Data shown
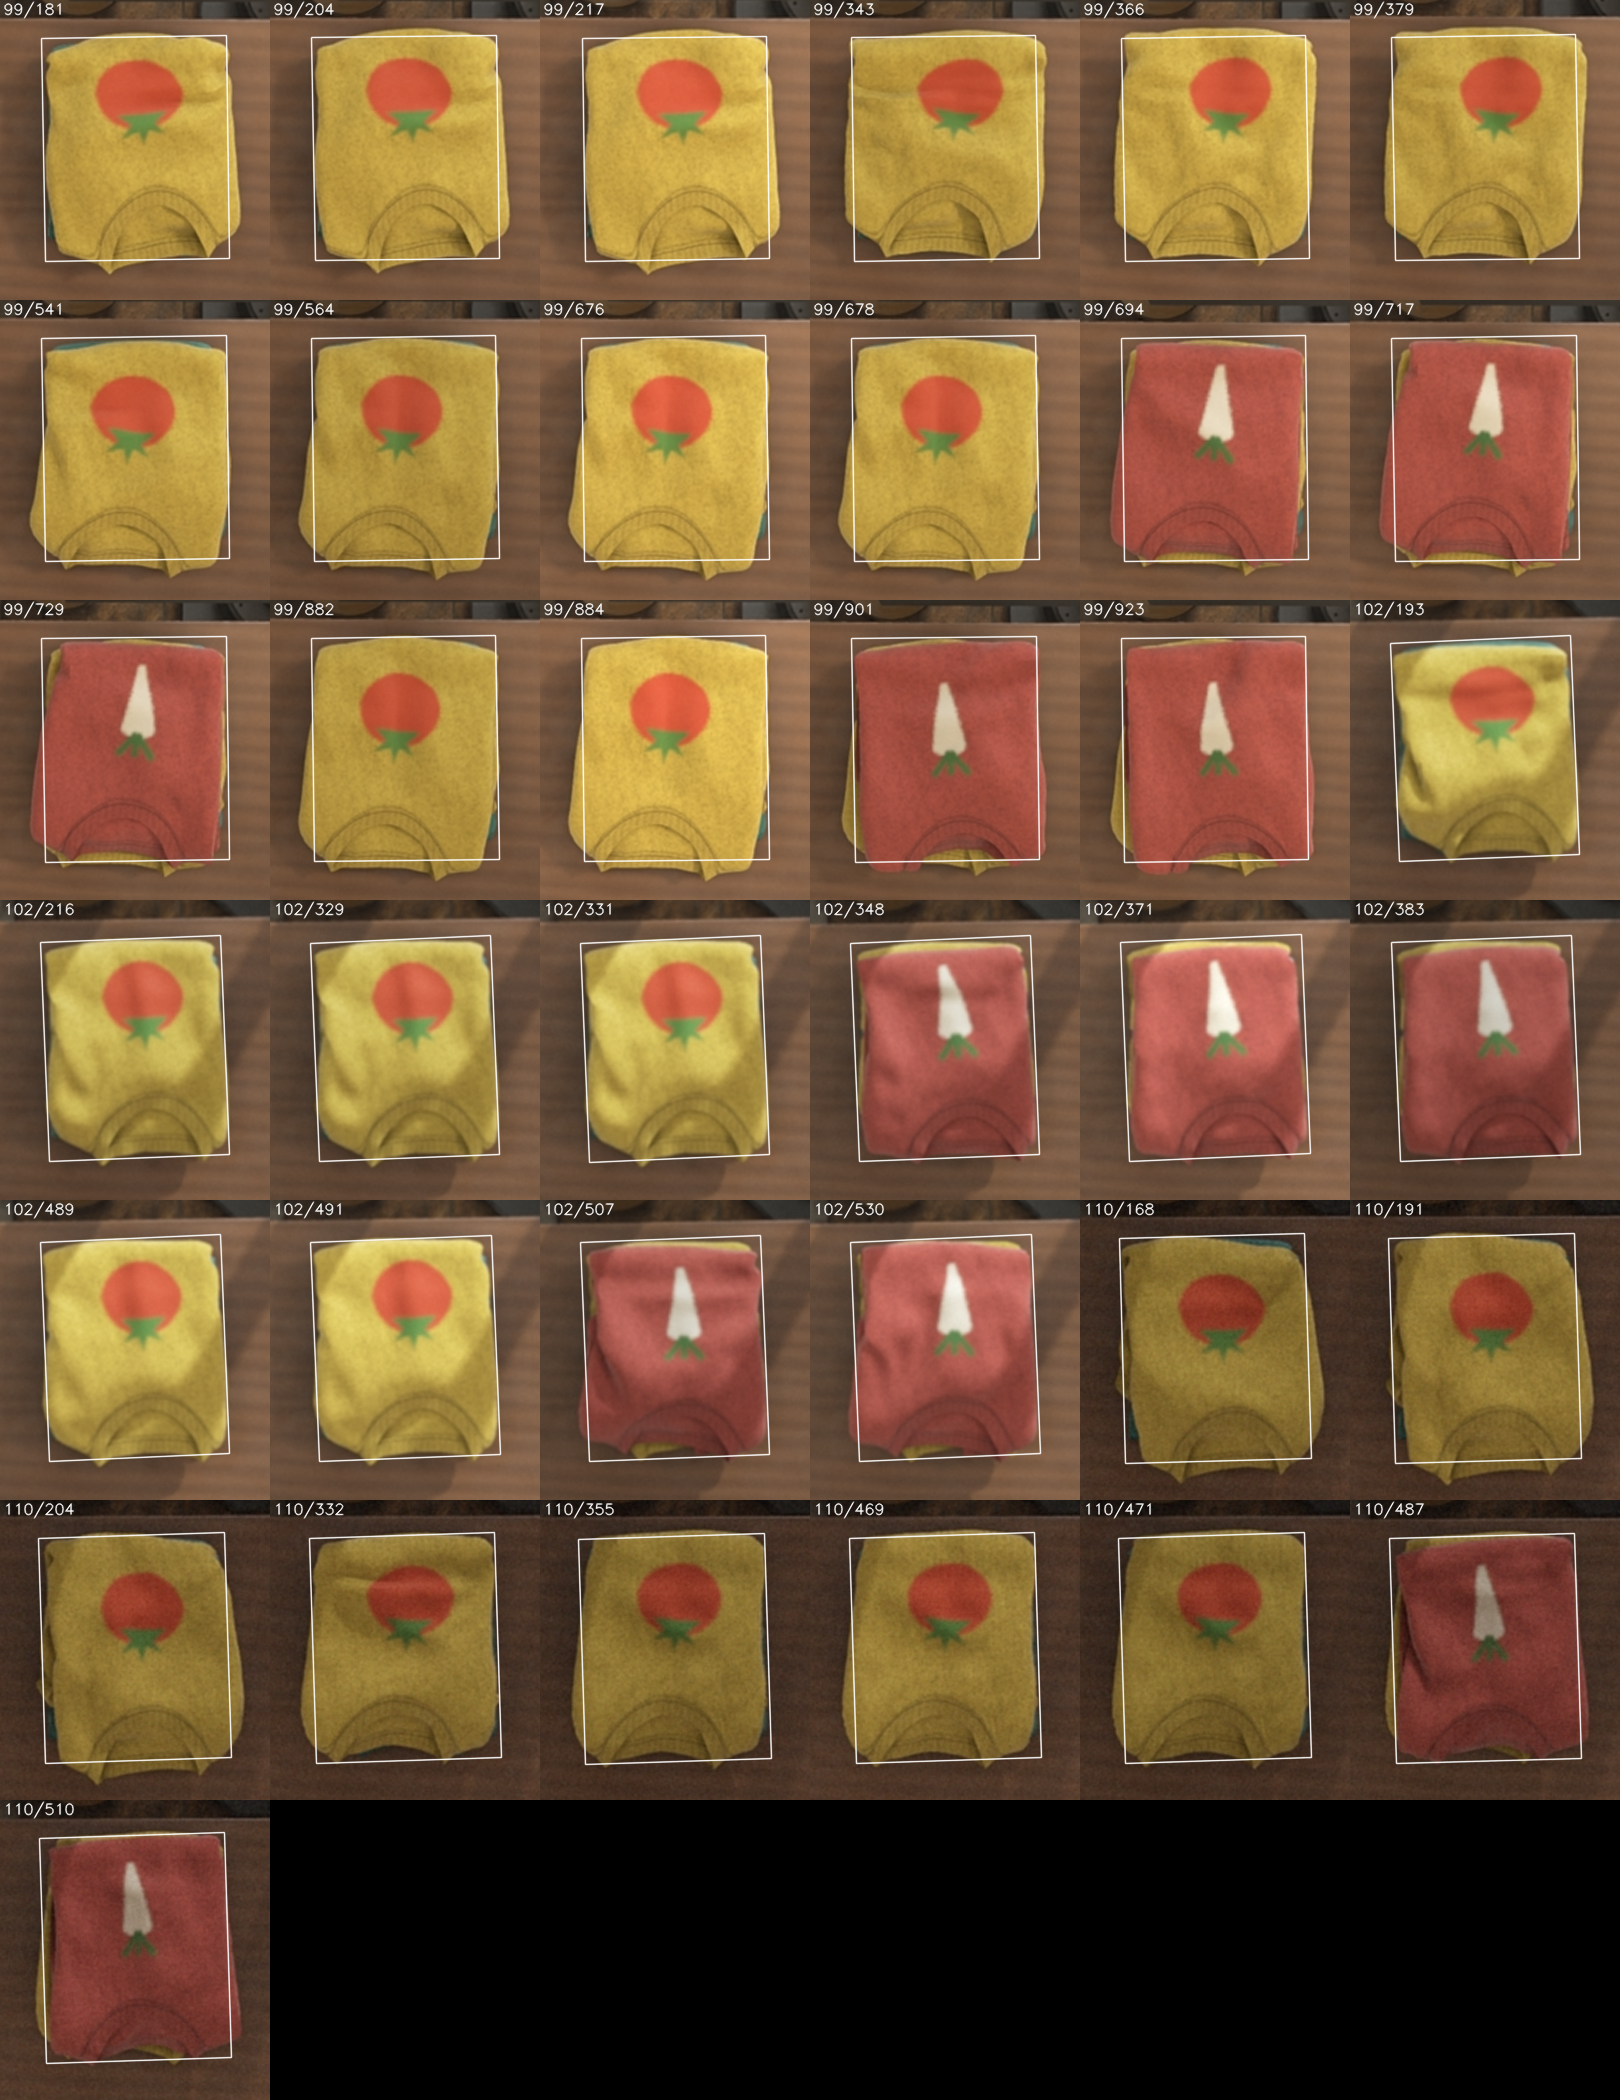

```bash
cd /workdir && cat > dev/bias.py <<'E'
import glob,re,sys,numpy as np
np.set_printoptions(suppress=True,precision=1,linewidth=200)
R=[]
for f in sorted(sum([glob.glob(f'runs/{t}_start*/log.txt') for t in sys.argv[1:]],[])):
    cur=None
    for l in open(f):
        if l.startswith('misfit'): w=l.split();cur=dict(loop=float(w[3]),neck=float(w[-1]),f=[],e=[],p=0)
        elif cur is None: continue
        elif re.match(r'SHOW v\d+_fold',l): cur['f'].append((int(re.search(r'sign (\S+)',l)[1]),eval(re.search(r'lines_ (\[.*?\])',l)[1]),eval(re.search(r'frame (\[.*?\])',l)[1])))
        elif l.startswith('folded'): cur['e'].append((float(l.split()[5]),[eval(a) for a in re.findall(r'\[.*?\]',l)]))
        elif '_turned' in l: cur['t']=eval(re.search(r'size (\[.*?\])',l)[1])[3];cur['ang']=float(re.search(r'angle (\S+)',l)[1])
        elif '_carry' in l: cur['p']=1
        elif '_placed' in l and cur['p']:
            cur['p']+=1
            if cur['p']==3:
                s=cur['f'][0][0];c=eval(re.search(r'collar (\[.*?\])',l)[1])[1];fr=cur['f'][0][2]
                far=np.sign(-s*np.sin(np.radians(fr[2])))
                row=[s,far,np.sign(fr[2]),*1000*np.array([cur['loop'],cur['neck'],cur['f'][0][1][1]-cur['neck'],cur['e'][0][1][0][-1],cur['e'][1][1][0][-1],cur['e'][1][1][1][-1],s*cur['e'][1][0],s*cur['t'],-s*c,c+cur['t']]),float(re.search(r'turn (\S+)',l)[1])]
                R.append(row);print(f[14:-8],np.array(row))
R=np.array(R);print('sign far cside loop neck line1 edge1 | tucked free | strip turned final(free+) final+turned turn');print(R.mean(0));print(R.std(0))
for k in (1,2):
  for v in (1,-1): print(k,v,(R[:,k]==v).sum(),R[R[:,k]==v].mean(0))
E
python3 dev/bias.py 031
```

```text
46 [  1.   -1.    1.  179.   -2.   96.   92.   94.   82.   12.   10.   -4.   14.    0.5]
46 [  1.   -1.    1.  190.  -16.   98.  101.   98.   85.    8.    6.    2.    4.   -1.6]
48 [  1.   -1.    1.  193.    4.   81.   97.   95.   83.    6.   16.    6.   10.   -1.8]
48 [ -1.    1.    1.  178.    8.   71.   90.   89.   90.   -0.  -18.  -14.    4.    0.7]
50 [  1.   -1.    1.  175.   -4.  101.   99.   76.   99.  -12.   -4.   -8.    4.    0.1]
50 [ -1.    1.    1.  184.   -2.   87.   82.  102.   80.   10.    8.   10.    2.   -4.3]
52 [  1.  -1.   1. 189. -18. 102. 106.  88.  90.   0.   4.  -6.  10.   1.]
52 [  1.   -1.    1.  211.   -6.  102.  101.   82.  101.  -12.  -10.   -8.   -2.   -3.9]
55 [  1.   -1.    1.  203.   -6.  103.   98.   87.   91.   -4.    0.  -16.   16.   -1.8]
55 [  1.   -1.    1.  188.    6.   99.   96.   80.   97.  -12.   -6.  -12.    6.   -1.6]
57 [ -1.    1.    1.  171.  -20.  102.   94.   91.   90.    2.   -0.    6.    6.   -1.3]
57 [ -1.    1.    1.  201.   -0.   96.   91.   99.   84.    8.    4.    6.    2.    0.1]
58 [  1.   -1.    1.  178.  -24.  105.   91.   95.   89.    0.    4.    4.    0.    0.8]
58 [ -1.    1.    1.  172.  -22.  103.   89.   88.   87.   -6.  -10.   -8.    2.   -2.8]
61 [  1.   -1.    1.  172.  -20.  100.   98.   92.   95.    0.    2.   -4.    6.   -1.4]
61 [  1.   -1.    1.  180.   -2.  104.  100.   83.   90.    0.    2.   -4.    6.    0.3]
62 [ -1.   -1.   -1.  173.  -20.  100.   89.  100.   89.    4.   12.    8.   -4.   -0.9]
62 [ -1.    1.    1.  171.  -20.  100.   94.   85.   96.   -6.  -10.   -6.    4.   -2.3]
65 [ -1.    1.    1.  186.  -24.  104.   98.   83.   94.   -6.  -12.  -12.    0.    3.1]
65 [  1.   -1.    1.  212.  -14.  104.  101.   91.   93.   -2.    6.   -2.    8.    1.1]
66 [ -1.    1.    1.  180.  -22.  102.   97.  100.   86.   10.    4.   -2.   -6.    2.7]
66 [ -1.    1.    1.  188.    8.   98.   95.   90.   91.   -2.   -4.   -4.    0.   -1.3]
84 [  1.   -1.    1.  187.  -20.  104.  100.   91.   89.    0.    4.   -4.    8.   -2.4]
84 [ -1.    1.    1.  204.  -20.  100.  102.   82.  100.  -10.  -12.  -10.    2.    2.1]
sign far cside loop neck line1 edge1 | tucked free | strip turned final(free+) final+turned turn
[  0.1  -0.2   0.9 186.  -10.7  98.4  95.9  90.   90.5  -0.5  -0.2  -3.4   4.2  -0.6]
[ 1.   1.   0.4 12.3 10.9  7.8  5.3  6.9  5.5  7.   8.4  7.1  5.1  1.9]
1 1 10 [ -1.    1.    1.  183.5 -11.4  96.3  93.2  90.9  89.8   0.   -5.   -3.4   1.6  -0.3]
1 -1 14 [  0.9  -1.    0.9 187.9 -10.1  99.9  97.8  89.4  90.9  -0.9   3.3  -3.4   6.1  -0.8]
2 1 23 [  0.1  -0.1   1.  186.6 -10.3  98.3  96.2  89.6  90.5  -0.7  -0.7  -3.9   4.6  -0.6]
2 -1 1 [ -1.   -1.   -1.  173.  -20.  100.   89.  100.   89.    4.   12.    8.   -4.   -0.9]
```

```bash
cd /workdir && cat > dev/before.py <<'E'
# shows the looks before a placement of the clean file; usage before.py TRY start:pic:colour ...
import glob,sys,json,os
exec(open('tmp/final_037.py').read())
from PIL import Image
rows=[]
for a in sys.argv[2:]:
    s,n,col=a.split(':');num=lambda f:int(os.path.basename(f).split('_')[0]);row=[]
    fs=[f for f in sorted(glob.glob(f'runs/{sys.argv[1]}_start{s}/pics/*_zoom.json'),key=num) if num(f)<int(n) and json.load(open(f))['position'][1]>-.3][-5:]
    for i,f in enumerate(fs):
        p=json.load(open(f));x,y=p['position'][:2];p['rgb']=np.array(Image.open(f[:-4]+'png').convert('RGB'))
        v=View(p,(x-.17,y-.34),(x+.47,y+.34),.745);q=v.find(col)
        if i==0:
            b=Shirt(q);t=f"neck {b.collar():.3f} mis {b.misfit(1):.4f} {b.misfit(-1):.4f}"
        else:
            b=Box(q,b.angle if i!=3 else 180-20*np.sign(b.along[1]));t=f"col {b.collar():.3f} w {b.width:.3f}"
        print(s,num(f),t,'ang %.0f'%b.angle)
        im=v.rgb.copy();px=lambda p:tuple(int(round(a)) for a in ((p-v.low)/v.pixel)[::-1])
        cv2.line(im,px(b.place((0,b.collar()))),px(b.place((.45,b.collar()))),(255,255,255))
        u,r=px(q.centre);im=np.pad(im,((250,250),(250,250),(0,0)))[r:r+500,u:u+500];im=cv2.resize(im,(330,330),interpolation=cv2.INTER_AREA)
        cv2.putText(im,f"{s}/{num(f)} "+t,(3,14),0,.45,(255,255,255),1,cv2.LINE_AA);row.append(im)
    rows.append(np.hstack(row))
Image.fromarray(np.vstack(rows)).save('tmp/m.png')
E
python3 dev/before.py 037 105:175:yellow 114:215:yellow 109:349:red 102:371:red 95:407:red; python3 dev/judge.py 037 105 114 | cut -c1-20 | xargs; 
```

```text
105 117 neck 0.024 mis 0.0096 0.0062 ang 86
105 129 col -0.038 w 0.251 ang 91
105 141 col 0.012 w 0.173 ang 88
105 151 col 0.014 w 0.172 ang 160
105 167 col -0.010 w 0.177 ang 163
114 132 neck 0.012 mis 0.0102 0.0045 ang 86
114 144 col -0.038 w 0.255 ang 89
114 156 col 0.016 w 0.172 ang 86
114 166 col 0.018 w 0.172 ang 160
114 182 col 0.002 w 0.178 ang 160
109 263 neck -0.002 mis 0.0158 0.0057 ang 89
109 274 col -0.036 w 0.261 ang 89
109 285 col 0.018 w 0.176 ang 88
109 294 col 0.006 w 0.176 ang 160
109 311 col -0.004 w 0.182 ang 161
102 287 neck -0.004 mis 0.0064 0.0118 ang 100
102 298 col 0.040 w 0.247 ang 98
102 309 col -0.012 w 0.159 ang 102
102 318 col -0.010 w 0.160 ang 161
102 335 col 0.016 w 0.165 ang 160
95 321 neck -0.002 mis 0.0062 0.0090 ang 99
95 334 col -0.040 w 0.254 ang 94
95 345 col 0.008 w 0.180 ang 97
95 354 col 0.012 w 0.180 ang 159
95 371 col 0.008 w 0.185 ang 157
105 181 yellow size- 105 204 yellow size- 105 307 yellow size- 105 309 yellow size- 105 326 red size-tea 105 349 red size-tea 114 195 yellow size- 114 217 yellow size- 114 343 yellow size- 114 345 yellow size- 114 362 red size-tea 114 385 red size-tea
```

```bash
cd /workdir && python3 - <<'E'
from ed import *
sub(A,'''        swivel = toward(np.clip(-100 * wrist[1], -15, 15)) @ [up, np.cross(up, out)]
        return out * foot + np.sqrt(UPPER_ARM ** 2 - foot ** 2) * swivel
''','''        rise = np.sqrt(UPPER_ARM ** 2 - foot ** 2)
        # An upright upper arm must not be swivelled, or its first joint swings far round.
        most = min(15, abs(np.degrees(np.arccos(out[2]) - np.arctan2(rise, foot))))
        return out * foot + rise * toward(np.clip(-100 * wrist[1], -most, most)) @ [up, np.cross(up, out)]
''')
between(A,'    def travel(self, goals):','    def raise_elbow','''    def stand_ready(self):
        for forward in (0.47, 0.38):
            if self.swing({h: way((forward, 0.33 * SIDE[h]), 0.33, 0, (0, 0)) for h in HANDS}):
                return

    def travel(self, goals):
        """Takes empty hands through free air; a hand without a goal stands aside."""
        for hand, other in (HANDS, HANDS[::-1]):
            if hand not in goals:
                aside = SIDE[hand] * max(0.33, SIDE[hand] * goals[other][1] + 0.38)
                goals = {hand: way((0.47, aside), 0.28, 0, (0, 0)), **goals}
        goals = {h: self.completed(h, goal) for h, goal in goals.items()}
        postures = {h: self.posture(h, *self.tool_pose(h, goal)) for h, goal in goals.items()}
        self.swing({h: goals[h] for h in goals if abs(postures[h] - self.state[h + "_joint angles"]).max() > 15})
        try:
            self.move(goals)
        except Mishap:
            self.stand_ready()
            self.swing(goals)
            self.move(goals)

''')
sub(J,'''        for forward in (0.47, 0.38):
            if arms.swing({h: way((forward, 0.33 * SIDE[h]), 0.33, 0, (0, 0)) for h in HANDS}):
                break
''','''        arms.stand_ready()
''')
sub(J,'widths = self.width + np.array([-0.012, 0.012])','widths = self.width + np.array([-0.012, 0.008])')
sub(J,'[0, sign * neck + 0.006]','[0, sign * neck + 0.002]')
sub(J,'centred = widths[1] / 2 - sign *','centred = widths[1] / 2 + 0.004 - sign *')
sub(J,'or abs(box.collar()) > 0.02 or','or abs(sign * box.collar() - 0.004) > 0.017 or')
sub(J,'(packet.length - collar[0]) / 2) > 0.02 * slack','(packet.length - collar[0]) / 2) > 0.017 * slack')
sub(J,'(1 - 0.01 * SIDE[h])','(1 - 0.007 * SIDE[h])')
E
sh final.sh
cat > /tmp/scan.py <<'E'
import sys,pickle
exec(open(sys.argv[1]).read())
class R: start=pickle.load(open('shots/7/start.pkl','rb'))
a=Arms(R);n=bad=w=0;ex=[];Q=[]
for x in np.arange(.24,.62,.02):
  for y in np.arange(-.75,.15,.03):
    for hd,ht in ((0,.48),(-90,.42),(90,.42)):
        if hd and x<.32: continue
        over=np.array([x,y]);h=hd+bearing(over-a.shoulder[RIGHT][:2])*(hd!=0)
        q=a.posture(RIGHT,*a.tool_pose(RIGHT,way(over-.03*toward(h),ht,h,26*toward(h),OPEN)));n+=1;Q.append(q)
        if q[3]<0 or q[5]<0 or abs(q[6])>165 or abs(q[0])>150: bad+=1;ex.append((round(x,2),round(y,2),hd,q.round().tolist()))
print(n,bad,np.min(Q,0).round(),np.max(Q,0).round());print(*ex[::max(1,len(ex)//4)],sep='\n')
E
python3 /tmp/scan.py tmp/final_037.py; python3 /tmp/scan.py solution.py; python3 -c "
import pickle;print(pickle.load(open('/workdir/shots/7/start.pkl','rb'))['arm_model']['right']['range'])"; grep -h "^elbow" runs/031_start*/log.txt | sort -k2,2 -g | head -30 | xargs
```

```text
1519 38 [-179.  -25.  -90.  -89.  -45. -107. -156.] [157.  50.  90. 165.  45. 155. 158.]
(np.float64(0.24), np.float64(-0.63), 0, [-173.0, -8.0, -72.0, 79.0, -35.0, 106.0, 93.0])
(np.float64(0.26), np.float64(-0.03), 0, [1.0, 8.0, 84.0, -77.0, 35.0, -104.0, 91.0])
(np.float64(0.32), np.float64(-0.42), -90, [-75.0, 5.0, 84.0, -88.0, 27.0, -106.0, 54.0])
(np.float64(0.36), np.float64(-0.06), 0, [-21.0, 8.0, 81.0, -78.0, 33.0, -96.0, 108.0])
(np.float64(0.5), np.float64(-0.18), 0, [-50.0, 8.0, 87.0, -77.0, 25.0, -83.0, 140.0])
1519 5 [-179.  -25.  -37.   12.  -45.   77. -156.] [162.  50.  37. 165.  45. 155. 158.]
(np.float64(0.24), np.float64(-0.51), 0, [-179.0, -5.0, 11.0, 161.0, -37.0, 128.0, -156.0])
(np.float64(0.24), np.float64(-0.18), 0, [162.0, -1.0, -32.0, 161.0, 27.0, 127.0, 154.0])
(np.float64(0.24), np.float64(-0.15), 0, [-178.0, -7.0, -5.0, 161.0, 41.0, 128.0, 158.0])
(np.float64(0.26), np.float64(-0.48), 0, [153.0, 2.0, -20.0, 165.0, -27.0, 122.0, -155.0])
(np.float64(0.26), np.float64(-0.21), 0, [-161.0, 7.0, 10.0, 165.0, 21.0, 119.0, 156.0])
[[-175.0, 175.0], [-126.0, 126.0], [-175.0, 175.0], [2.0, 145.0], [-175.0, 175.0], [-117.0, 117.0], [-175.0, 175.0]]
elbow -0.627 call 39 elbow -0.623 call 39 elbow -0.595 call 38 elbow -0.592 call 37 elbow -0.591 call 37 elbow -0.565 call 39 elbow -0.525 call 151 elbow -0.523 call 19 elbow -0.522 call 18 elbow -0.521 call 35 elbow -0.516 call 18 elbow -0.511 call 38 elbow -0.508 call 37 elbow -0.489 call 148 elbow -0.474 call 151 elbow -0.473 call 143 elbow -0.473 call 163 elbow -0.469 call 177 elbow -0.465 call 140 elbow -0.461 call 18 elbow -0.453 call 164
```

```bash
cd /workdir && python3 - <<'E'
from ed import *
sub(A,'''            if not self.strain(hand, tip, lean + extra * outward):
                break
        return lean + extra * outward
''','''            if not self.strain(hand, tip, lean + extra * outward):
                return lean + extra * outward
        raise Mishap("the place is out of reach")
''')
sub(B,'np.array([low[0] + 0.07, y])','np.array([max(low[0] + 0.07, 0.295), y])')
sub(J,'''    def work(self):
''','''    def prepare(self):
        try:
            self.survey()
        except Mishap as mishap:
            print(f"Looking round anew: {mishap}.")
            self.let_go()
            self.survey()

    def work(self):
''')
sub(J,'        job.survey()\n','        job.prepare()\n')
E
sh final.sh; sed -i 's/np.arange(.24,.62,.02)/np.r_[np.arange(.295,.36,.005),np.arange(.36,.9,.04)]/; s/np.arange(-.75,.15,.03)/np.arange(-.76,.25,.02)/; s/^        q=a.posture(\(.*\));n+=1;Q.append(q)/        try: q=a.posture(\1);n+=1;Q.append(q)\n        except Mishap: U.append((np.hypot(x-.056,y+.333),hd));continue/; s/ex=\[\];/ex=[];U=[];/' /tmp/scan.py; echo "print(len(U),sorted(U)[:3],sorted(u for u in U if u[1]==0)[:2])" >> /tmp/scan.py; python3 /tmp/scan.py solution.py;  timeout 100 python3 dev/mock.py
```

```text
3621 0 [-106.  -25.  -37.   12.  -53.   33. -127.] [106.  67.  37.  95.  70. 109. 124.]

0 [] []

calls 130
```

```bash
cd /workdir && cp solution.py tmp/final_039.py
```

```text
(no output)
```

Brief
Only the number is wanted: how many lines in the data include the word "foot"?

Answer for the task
4